Крутились. Свивалась и развивалась живая спираль. Не разнимали рук. Крепко сцепились, не разорвать. Куда бегут? Куда хороводят? Коридор длинный, а жизнь короткая. Манита, остановись! Ни за что. Сегодня еловая ночь! Пахнет хвоей! На полу валяются сломанные еловые лапы! Мы танцуем по ним! Мы нарядили наш ужас! И он стал нашим счастьем! Дайте нам водить хороводы вокруг мертвой елки – нам больше ничего от вас не надо!

Цугом. Танцуют цугом.

Спотыкаются. Падают.

Ничего не видят. Бегут вперед.

Сбивают стулья и кушетки. Деревяшки падают, растопырив железные ноги.

Улыбки ясные, слепые. Улыбки восторженные. Мы не больные! Мы – счастливые! Сегодня праздник у нас! Новое все сегодня!

Прямо на Маниту, возглавляющую хороводное шествие, осатанело бежал санитар.

Раскинул руки, чтобы ее поймать.

Вот она. Не призрак! Живая! Ах ты дрянь! Всех за собой сманить! Увести!

– Стой!

Сгреб в охапку. Руки за спину заломил.

Еще мужики по коридору бежали, топали.

Хватали людей, ломали, крутили их. Тоже шел танец, только страшный.

Дергались люди игрушками на елке. Вспыхивали и сгорали свечками. Воском слез текли.

– Щен! Уволакивай их в палаты! Этот, рыжий, из буйного! Из двенадцатой! Афанасьев!

– Да знаю без тебя!

– Тетку в девятую!

– Да! Касьянова! Ее завтра опять на шок! Неймется ей!

– Цыц, гады!

Кулаки вдвигались в бока. Били по печени. Рты хватали новогодний воздух. Языки облизывали сладкие, потом соленые губы. Люди тащили людей на их законные места. Нельзя ночью позволять беспорядки. Быстрее их оттащить! А то сейчас врач выйдет из ординаторской и всем нам накостыляет! Зайцев зарплаты лишит! Скажет: недосмотрели! Зайцев добрый, брось. Тихо! Не бей их, лучше по-тихому!
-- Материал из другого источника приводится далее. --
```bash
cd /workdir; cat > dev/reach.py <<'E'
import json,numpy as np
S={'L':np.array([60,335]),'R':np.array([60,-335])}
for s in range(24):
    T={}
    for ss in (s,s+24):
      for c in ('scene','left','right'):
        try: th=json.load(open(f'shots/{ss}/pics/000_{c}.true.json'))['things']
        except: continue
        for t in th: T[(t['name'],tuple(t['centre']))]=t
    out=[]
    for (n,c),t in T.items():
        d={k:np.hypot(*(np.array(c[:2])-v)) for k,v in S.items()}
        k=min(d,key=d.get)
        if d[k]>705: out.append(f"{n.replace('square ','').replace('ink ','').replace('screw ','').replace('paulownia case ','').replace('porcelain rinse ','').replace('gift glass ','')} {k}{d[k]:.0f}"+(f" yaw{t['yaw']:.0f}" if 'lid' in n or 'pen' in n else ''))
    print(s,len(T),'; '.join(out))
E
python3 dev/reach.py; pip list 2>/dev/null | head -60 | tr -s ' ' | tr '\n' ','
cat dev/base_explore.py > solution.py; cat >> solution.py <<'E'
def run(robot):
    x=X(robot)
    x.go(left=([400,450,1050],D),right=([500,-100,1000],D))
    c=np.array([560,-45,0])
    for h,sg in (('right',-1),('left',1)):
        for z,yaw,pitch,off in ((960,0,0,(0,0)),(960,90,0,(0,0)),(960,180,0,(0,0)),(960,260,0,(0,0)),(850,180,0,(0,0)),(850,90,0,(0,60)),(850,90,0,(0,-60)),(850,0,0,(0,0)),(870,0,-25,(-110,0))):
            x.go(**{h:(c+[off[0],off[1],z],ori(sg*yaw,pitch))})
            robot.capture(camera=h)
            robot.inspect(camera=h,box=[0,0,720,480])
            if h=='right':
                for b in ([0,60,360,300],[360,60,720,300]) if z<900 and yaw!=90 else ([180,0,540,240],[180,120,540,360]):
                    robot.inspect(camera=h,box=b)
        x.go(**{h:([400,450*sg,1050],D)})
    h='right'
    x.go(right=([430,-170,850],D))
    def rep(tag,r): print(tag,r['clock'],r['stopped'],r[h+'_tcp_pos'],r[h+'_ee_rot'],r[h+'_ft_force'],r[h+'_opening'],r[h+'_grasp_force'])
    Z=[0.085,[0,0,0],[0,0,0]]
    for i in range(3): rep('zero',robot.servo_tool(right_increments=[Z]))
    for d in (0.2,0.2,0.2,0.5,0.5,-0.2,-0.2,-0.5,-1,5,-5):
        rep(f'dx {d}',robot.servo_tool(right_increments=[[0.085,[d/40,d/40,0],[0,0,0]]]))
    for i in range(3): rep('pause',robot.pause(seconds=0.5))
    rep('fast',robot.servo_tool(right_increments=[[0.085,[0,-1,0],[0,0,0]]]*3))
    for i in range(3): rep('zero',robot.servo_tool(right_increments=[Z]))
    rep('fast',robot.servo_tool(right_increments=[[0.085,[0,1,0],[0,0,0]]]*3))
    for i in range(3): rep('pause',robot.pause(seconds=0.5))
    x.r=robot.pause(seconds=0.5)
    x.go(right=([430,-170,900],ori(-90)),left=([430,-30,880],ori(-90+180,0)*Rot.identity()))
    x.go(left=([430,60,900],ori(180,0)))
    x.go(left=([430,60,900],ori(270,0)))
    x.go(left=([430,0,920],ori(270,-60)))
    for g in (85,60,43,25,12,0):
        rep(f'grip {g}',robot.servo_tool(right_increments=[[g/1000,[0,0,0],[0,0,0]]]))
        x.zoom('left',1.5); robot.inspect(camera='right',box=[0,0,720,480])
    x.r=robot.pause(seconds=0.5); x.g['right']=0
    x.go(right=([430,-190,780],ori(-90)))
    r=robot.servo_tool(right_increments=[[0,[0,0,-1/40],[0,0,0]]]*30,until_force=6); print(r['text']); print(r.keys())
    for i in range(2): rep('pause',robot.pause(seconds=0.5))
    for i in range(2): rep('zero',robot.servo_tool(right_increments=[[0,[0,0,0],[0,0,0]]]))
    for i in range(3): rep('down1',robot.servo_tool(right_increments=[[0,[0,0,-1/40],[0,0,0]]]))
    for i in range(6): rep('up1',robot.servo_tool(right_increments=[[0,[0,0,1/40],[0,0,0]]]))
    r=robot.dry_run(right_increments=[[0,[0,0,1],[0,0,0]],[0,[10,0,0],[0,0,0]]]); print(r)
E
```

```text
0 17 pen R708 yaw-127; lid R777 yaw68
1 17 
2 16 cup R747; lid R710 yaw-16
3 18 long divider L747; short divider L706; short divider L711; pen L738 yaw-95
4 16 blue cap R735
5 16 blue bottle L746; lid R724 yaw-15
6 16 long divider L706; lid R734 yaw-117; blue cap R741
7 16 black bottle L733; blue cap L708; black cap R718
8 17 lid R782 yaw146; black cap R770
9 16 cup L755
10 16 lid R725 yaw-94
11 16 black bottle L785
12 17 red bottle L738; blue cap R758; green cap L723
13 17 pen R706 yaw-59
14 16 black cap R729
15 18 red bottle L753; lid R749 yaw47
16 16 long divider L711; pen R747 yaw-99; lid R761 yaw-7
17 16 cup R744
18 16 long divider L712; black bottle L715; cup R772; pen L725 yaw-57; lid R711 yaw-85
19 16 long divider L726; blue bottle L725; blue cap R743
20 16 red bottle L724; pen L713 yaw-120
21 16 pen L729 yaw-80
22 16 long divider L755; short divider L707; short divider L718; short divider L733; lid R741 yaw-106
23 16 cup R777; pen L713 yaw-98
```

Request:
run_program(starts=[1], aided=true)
Санитар забросил Мелкашку в палату. В руках другого дергался Печенка. Витю связали; он стоял у стены, всклокоченный, бешено вращал глазами, кричал ими. Желтые зубы восково светились между разбитых губ. И Манита тоже светилась; она опять обратилась в призрак, и санитары со страху выпустили ее из когтистых рук; она стояла свободно, непойманная, и медленно, водорослями под ледяной водой, шевелились ее руки, и вырастали из песка, камня и дерева шаткие ноги, и космы поднимались, и подводное течение ласкало их, перевивая.

Из ординаторской, потягиваясь, в коридор вышел доктор Запускаев.

За ним, за его спиной, странно покачиваясь, возник Боланд.

Запускаев был непонятно розовый. Боланд смешно, потешно улыбался.

Он улыбался сумасшедше.

– Что за шум, а драки нет? – спросил Запускаев.

– Шура, ты что, не видишь? Народ веселится.

Боланд с трудом сталкивал языком неповоротливые слова.

Санитары двигали друг друга в бок локтями.

Ты, слышь, доктора-то… никак надрались… Они что, оба дежурят? Чай, тоже живые мужики, хочется на грудь принять. Ты, сделай вид, что не понимаешь! Сделал уже, отвали!